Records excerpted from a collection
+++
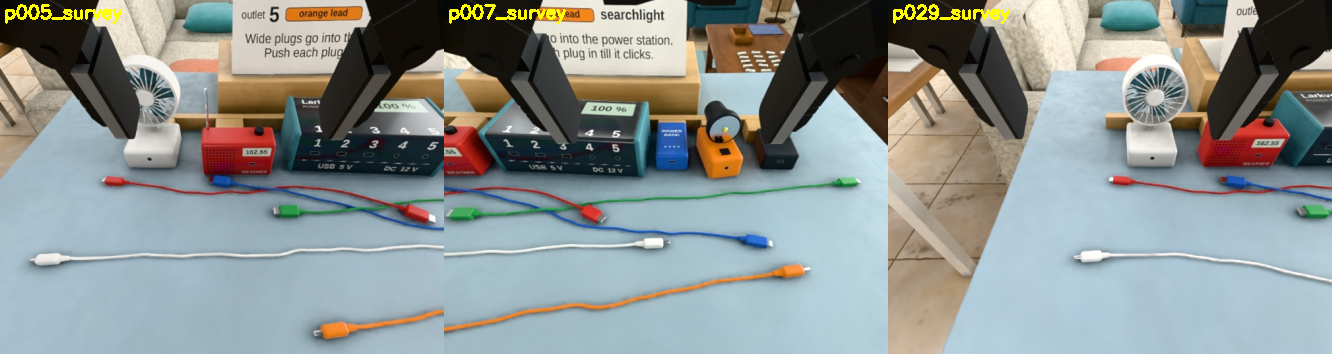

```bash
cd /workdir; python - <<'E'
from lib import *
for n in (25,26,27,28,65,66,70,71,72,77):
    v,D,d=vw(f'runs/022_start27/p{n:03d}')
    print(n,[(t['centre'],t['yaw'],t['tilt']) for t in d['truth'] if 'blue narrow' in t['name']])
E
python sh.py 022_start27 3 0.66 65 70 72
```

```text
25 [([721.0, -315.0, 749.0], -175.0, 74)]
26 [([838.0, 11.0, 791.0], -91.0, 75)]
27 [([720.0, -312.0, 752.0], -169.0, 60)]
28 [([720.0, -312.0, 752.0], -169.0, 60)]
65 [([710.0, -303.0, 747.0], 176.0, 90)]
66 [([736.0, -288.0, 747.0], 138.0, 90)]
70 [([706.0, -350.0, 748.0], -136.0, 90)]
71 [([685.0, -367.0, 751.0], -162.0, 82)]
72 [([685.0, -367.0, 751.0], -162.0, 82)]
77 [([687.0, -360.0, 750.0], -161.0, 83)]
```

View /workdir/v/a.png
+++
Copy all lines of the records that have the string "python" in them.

cd /workdir; python - <<'E'
python sh.py 022_start27 3 0.66 65 70 72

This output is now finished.